Ambos, Facundo Campazzo (Córdoba, 1991) y Gabriel Deck (Colonia Dora, 1995) son la cuota albiceleste del conjunto de Pablo Laso, herederos de las grandes estrellas de la generación dorada argentina, de la que hablan con veneración. «Antes de conocerlos los tenías de ídolos y pensabas que se llegaba ahí sólo por el talento, que estaban tocados por la varita. Luego te das cuenta de que no, que los valores de sacrificio, de trabajo, de equipo y de unión son los que les hicieron estar tan arriba», cuenta el Facu. A él lo consideraban el sucesor de Prigioni, mientras Deck se sonroja cuando lo comparan con Nocioni, pero por encima de todos los nombres sobresale el de Ginóbili. «Fue el primer argentino que brilló de verdad en la NBA y eso nos cautivó a sus compatriotas. Cuando lo tuve cerca siempre traté de aprender de él. No hace falta que hable para enseñarte cosas y jugando te transmitía tranquilidad», resume Campazzo, que trata de ser el mejor anfitrión para Deck, recién llegado a Madrid desde el San Lorenzo de Almagro argentino. Han hecho el intento de organizar el típico asado de su país, aunque no ha habido demasiado tiempo. «Organizamos uno con Tavares y alguno más, pero terminó cocinando Deck, porque Edy no sabía hacer nada. Fue una barbacoa, pero un asado realmente argentino todavía no hemos celebrado», confiesan a pocas horas de que comience su primer partido de Euroliga.
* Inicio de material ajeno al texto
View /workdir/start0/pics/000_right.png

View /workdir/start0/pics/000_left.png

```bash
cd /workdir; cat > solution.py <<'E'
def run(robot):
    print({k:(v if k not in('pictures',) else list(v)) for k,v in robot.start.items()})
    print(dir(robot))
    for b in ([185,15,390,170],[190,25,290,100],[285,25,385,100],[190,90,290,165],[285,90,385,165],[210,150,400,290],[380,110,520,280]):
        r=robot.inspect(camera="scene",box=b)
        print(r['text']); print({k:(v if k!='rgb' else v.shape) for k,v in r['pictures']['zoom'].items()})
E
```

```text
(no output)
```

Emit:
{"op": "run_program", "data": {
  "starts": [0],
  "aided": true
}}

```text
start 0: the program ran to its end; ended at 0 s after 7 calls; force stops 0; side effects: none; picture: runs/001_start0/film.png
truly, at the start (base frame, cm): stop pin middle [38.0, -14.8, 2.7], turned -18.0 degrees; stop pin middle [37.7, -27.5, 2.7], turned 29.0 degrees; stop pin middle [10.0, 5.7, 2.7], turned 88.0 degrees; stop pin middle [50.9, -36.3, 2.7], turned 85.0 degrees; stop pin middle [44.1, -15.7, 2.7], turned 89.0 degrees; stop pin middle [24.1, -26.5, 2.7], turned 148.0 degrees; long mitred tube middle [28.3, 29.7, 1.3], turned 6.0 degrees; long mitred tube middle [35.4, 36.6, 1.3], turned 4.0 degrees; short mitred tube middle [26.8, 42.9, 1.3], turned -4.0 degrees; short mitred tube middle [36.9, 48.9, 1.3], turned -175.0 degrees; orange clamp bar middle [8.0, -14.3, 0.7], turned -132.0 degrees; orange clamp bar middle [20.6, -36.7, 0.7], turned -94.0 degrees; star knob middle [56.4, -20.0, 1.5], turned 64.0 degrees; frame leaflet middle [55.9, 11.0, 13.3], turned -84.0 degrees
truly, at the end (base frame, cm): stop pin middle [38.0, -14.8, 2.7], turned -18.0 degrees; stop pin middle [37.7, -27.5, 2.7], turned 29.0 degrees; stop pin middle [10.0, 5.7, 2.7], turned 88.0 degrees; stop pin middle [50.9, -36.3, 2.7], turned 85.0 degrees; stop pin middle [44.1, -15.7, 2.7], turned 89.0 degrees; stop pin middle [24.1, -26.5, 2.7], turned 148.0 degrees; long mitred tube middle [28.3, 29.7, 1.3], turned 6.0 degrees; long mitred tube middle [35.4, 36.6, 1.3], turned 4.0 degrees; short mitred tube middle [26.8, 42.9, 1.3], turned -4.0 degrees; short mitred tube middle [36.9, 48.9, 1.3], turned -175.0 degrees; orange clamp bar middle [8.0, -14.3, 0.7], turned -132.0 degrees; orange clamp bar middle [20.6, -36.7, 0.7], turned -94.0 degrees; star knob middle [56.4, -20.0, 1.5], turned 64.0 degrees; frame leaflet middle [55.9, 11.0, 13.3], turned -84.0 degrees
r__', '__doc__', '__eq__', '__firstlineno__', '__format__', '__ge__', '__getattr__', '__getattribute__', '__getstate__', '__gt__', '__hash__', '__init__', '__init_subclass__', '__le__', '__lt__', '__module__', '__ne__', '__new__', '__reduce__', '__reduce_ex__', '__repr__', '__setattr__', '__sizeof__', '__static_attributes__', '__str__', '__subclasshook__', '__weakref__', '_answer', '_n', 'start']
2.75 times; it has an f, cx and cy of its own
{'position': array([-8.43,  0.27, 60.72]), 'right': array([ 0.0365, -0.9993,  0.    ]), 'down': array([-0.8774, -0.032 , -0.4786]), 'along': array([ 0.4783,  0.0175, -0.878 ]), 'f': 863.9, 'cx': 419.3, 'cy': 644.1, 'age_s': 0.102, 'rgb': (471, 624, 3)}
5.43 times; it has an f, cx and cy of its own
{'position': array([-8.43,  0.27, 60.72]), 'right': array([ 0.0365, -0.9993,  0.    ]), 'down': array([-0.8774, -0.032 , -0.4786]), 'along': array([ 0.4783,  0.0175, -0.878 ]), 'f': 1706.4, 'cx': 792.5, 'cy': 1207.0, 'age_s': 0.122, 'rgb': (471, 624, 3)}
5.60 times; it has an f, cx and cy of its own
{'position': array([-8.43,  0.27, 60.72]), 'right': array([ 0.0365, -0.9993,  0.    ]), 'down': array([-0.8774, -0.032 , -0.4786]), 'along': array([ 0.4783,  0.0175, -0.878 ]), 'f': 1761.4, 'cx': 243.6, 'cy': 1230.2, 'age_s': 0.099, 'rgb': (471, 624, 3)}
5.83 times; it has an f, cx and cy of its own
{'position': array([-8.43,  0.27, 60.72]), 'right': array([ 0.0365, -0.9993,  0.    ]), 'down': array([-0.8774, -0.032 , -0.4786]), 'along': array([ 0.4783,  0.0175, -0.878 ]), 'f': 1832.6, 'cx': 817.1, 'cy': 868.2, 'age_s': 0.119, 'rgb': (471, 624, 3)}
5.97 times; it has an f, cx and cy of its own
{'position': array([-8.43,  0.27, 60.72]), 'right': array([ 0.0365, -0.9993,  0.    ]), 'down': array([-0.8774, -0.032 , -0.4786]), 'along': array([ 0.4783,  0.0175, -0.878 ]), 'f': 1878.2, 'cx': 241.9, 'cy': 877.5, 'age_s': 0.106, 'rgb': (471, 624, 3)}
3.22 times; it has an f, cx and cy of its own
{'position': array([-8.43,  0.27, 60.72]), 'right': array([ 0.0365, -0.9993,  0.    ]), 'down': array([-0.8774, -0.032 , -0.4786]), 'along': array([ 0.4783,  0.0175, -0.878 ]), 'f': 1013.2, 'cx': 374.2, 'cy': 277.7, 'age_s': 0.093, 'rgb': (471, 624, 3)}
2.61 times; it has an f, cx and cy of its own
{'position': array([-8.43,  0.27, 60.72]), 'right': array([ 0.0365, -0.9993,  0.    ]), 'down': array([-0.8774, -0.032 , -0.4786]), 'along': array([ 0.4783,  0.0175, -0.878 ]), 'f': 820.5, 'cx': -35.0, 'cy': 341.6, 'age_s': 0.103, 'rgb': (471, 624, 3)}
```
«Es un torneo muy duro. Cualquier rival te puede ganar, y si no estás al máximo física y mentalmente, te pasan por encima. Somos el último campeón y eso juega en la cabeza de los rivales. Todos nos van a querer ganar», confiesa el base, que este curso por fin ha podido empezar desde el principio con Llull al lado. «Tenía muchas ganas de jugar con él y no se pudo dar la temporada pasada, porque cuando volvió yo estaba lesionado. Le gusta competir, ayuda a mi juego, potencia a sus compañeros y cuando está encendido es difícil de defender. Todo equipo quiere, sueña o desea tener un superganador como Sergi. Los dos somos, de alguna manera, los entrenadores en la pista».

Son la extensión de la pizarra de Laso en la cancha, una parte importante del vigente campeón de Europa y de un grupo que lleva mucho tiempo funcionando en torno a la idea del técnico vitoriano. «Entiende perfectamente a sus chicos y el juego, y maneja bien la felicidad del jugador. Todos estamos contentos, ganemos o perdamos, morimos con esta identidad. Pablo saca lo mejor de cada uno», alaba Campazzo, que espera una guerra de cada partido europeo este curso. «Ahora importa más el cómo que el qué. Si le metemos el doble de intensidad vamos a andar bien. Si aflojamos un poco y sólo pensamos en la táctica nos va a costar. El ADN de este equipo es la intensidad y el corazón. El Madrid nunca se aburre de ganar. La sensación de conseguir un título la quieres volver a vivir en tu cuerpo», insiste el Facu, que tiene pendiente llevar al recién llegado Deck a un restaurante «realmente» argentino en Madrid, aunque se guarda el nombre. A él le gusta pasear por Malasaña con su esposa en sus días libres. Los dos empezaron desde muy abajo en Argentina y ahora sólo quieren disfrutar y competir con los mejores.